Spurred by talk of rate rises, “spec tech,” including Bitcoin and cryptocurrencies, sustained a shaky start to the New Year.
Over this period, the total crypto market cap lost $333.5 billion before bouncing at $1.898 trillion on Saturday. While it’s too early to say the bottom is in, for now, it does seem like the worst is over.
The correlation between crypto and the macro landscape has become more apparent during this recent sell-off phase. With that, it’s clear that recovery is dependent on what happens next in the wider economy.
However, there remains hope for Bitcoin in terms of breaking this correlation and fulfilling its potential as a digital reserve asset.
Then again, not everyone believes that this will happen.
Dave Ramsey, who offers help with budgeting and debt, didn’t hold back in panning Bitcoin and cryptocurrencies.
The host of the Ramsey Show pointed out that digital currencies represent a “get rich quick” mentality.

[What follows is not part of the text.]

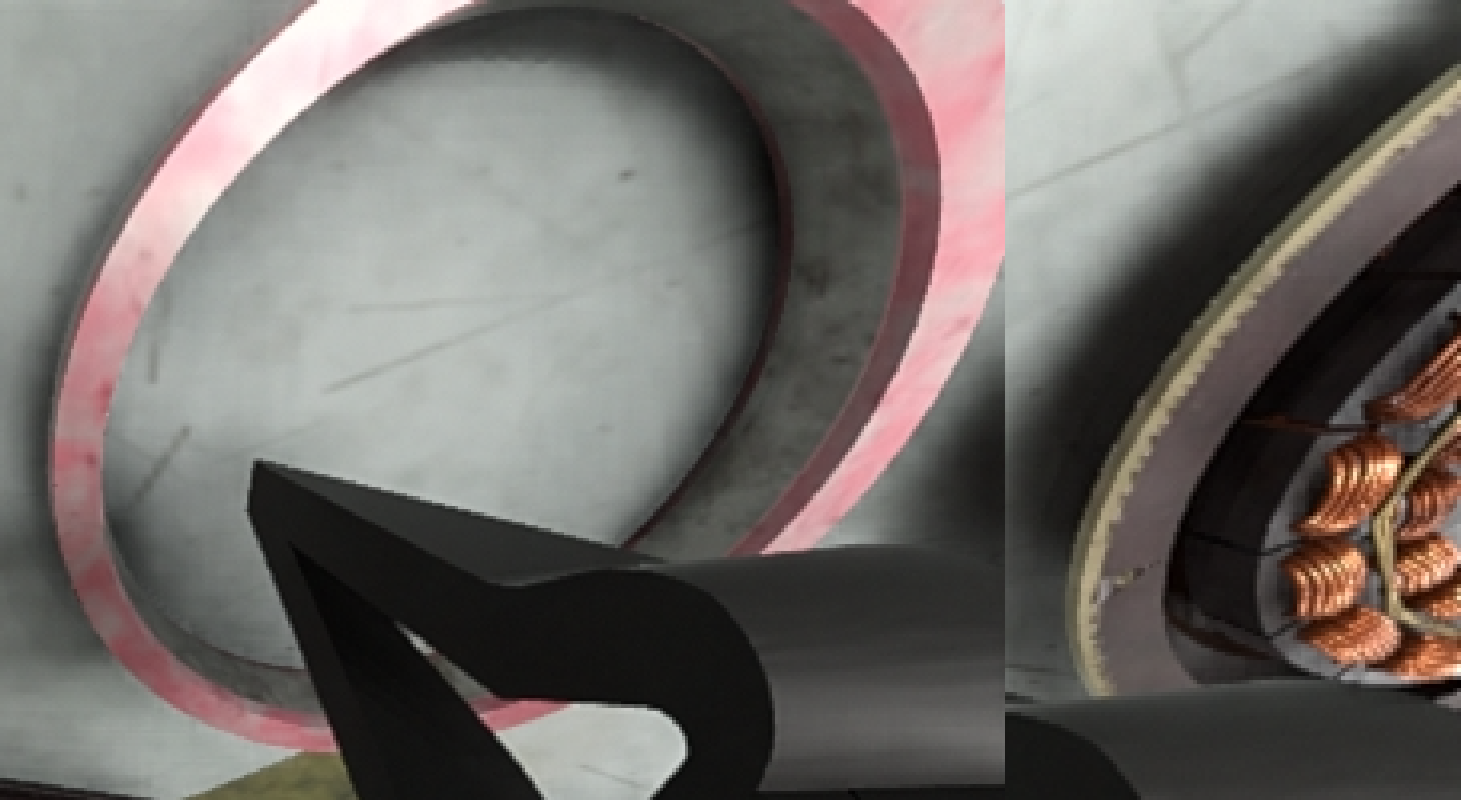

This, he says, is dangerous because it blinds people to the downside potential.
Based on a lack of historical data, Ramsey added that, by definition, cryptocurrencies are not an investment. Instead, they are a speculative form of gambling.
“… it’s an unproven thing to put money into, and so, it’s not an investment. By definition an investment has a historical track record that you can plough into…”
Given that no Bitcoin trading data existed before the 2008 financial crisis, he may have a point.
Peter Schiff also took this opportunity to reiterate his anti-Bitcoin stance. In a recent tweet, he called on holders to “open your eyes and your mind” and get out of $BTC before it’s too late.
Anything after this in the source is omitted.